Sometimes it’s fun to take a break from covering current events in order to showcase a much older piece that doesn’t have anything to do with heavy subject matter.  Take this brief, high school commentary from either 1992 or 1993, for instance.  Entitled "Effective Usage Of Tableaux And Monologues", it was an assignment for Grade 12 Drama Class.
 
For a while now, I’ve been going back and forth about whether it should be posted or not.  Today, I made my final decision:  it should be seen.  It’s really too bad that my high school movie reviews weren’t nearly as interesting as this.  But what can you do?  What’s done is done, as The Toronto Sun Editorial Board would say.
 
Tableaux, or tableaux vivant, to use the complete term, is, according to Wikipedia, "French for ‘living picture’".  In that same article, one learns that its roots are in 1840s photography.  Later on, it become part of the stage world and even filmmakers like D.W. Griffith and Derek Jarman used the technique in some of their movies.  Basically, when you use tableaux you’re creating an image of stillness.  Everything in the scene – props, scenery, even the actors – has to be frozen, so to speak.  There must be no movement whatsoever.
 
A monologue is a speech made by one individual during a drama of some kind.  This particular technique is as old as opera and lives on today on the Broadway stage, the off-Broadway stage and even in films and on Television.  A stand-up comedian telling jokes and funny stories is also an example of someone delivering a monologue to the audience.
 
This essay was page 30 in my Drama book, the last assignment to be read.  My teacher, Mr.

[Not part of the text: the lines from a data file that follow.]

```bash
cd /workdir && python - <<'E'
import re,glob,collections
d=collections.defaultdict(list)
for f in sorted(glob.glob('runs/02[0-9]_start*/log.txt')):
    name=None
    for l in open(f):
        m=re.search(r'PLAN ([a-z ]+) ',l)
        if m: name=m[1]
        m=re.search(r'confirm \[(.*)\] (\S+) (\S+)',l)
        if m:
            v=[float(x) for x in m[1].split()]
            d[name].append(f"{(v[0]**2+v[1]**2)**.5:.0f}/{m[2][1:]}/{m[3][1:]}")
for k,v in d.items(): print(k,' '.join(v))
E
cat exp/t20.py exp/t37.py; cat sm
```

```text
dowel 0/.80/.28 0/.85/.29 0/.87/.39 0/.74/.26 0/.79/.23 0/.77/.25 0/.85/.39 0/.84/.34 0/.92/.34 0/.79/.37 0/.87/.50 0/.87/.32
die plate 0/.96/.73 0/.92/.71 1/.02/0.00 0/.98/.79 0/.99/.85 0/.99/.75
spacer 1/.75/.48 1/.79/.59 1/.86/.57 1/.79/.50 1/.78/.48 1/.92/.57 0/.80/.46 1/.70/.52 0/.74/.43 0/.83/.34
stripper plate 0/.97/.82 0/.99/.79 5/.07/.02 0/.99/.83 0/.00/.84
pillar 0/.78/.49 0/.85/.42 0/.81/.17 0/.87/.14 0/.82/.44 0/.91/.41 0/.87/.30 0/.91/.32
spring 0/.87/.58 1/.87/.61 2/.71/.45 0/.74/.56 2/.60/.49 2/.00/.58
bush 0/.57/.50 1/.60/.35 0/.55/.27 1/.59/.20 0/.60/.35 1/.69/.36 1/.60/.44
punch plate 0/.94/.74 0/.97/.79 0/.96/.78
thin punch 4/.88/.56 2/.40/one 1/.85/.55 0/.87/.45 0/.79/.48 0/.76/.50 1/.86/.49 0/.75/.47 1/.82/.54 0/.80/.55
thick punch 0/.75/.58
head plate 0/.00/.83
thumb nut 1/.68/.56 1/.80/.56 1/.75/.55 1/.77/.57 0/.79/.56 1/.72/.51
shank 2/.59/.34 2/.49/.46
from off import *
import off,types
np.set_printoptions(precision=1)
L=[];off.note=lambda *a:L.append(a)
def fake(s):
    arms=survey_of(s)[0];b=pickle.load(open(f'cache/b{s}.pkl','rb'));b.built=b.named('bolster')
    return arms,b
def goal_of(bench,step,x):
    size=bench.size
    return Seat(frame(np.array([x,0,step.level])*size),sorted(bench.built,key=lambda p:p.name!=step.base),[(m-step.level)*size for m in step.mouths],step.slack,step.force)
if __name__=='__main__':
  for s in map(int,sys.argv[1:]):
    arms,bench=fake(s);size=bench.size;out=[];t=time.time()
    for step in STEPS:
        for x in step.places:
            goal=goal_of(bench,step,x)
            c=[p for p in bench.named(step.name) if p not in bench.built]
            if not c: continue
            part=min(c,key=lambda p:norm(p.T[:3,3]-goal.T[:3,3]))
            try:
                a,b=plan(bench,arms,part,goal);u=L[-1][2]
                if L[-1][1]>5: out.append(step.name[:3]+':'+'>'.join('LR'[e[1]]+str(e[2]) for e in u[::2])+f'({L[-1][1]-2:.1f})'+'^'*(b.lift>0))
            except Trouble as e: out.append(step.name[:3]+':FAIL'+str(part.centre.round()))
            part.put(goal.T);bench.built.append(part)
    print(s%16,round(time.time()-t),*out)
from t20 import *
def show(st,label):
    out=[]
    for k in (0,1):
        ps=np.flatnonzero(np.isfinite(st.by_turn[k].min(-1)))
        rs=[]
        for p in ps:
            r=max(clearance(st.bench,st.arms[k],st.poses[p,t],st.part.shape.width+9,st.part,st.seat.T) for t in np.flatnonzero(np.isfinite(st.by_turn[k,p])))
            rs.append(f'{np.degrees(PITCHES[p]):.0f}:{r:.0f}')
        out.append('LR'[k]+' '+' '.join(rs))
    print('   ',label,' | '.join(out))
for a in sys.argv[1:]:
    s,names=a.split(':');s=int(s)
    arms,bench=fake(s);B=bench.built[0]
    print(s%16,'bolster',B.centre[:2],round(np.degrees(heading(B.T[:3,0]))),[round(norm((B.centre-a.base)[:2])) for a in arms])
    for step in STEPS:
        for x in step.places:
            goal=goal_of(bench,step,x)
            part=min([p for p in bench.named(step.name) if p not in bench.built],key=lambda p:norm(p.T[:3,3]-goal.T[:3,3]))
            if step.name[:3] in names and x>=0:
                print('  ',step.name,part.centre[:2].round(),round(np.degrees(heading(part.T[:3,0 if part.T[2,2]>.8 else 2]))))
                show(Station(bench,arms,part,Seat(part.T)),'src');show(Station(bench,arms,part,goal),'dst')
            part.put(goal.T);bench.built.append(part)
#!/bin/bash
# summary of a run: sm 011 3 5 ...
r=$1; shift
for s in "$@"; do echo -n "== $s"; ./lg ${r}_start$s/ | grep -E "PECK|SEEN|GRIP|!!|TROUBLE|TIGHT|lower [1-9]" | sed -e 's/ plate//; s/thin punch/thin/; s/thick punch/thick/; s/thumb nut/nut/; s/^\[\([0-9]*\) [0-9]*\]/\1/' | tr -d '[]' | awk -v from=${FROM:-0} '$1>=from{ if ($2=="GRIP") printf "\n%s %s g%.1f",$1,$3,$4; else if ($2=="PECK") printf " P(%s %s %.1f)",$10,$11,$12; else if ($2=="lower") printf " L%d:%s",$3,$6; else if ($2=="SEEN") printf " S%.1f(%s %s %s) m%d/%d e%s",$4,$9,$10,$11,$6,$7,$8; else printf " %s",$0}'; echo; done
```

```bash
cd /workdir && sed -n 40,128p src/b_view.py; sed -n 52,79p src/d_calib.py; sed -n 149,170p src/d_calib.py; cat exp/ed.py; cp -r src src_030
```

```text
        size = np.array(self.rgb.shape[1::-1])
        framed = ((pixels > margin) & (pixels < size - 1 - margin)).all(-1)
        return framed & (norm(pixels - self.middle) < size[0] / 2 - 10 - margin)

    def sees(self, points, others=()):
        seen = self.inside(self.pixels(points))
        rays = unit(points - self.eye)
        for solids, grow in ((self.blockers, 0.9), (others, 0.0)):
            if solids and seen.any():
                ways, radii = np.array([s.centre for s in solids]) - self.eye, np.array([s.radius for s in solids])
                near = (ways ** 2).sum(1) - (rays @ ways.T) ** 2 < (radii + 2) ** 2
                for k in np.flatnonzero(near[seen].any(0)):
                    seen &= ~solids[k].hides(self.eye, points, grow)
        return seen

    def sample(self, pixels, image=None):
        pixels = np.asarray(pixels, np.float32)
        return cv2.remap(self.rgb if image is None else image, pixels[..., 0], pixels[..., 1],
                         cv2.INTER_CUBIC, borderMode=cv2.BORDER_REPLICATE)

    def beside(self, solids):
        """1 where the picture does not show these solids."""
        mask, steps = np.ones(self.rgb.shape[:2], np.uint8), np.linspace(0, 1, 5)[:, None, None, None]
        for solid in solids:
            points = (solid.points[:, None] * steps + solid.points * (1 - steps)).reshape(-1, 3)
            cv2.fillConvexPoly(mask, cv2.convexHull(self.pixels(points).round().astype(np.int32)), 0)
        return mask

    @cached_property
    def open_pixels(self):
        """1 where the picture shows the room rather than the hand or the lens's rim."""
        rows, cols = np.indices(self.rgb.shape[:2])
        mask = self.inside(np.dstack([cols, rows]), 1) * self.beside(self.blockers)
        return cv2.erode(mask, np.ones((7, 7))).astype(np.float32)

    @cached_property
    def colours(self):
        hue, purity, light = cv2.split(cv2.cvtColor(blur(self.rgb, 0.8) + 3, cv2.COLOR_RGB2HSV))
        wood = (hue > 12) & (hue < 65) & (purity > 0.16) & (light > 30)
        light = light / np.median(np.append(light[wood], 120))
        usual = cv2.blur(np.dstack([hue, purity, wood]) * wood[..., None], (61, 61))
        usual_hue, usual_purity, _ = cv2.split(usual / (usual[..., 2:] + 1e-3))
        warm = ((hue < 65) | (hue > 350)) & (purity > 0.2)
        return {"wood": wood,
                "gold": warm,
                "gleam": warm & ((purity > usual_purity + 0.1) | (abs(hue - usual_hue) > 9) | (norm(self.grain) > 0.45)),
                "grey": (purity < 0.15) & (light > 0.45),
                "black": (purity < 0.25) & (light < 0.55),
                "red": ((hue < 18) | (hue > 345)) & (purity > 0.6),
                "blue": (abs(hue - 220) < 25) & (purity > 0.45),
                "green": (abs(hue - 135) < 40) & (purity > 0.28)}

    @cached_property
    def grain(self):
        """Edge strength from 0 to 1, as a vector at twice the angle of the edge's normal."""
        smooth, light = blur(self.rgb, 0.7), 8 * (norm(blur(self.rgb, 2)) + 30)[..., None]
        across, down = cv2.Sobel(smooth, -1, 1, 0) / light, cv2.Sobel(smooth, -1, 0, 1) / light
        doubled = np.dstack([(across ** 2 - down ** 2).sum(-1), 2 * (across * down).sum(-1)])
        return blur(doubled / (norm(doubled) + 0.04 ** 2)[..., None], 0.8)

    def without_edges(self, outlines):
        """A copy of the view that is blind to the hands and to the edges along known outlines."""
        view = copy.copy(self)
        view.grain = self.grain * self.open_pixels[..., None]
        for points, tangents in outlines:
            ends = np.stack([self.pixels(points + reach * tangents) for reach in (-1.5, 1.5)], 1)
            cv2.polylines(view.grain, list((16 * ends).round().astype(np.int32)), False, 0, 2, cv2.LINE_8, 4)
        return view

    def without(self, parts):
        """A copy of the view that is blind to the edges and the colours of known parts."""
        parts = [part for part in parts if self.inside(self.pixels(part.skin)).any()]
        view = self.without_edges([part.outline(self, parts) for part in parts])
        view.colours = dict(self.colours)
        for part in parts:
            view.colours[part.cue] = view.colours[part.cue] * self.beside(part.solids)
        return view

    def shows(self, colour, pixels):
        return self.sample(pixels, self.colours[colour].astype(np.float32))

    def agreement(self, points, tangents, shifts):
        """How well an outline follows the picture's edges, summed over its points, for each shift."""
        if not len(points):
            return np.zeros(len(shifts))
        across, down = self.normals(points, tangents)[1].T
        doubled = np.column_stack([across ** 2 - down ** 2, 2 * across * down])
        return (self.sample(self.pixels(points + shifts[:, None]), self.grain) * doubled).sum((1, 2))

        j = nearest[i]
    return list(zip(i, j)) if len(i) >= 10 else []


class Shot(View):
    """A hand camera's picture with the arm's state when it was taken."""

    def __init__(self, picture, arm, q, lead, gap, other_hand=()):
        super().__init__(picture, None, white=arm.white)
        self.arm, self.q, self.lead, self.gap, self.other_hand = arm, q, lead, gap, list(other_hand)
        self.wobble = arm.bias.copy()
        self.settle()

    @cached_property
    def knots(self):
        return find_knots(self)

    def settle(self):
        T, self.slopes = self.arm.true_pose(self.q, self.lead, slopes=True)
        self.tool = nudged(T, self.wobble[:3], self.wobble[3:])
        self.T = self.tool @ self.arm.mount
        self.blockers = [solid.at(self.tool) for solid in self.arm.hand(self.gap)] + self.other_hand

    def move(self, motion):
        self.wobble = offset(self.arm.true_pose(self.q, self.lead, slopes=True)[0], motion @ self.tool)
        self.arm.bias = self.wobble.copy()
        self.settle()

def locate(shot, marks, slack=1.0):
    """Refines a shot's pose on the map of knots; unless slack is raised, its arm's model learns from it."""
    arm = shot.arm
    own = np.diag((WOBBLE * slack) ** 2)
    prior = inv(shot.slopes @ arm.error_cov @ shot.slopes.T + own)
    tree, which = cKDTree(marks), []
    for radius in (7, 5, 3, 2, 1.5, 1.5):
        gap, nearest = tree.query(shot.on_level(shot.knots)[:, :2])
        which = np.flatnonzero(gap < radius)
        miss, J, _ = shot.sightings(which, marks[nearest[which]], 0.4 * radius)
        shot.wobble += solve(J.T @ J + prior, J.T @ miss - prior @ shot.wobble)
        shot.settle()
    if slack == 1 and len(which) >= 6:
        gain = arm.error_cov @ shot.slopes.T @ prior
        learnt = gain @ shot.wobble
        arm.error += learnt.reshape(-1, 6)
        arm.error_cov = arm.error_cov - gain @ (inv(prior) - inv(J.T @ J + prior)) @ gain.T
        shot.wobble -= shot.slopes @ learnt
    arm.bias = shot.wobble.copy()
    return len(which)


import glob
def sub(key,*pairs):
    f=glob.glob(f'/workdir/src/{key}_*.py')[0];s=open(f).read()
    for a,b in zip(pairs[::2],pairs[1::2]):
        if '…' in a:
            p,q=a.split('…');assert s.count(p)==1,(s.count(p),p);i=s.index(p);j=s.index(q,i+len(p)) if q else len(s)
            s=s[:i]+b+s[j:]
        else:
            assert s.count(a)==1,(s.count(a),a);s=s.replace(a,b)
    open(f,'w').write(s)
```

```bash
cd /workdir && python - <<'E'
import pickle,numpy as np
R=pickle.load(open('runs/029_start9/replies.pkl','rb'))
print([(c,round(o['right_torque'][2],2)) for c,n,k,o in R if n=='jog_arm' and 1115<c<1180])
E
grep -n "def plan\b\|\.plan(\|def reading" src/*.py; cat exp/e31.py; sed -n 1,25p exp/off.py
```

Micallef, loved it.  He scribbled in pencil the following remark:  "Excellent viewpoint".  Speaking of my Drama book, we had to turn it in for a complete evaluation.  I decided that it would be best to have everything typed.  Any assignments that were missed due to illness (most likely the result of stress from being on the Student Council) were re-done specifically for the book evaluation.  In a rare moment of bravado, I walked into the classroom, plopped my binder on Mr. Micallef’s desk and told him that he should just give it a perfect mark right now.  Why waste any time?  He laughed, not taking me seriously at all.
 
As Arnold would say, "Big mistake!"  He noted in pencil on this same essay the following:  "AN EXCELLENT BOOK!  IN FACT It’s the BEST I’ve ever seen!  Keep it up[!]"  I received 50/50.  It was a rare moment of joy in a year loaded with depression.
 
 
EXCELLENT USAGE OF TABLEAUX AND MONOLOGUES
 
The question put forth to me today is WHEN IS TABLEAUX AND A MONOLOGUE USED EFFECTIVELY?  Well, this is a somewhat incomplete question but I will answer it to the best of my abilities.  There are many ways to use both Tableaux and Monologues successfully in either a skit or a play.
 
Let’s begin with a group skit.  The best way to open it is to allow the premiere actor to say his/her lines first.  After he/she has concluded his/her first utterances of speech, the whole group should "freeze" in order to show the audience that this will not be a predictable sketch.  Always attempt something unique with your group or the audience will become restless and rather bored.  If more than one Tableau is required in the sketch, mix them up in order to make the audience unexpectant of your next move.
 
The best spot to enter a brief Monologue is near the climax of the skit.  Listening to a person’s intimate thoughts before he/she makes an important decision enlightens the audience and if the direction is correct, the tension will gradually build with every word spoken.
 
Now, let’s talk about using Tableaux and Monologues in a lengthy production.  A Monologue would be most stylishly used if the lead character would share his/her thoughts at the beginning and end of the play.  The audience will notice how much this character has grown, learned or changed during the time span of this production.  As for using Tableaux, I would suggest it to be performed during a confrontation sequence.  Just before the hero or the villain dies, for instance, the two combatants should pause momentarily in order to cause a frenzy in the audience’s critical minds.  Afterwards, one combatant wins and the tension has ceased.  The audiences is thrilled with the production.
 
Now, my suggestions for effective uses of Monologues and Tableaux may not necessarily work for every group who attempts them.  But, if enough attention and effort is used in either a skit or a play, the audience will be pleased with the result.
 
Dennis Earl
Hamilton, Ontario, Canada
Monday, March 19, 2007
1:46 a.m.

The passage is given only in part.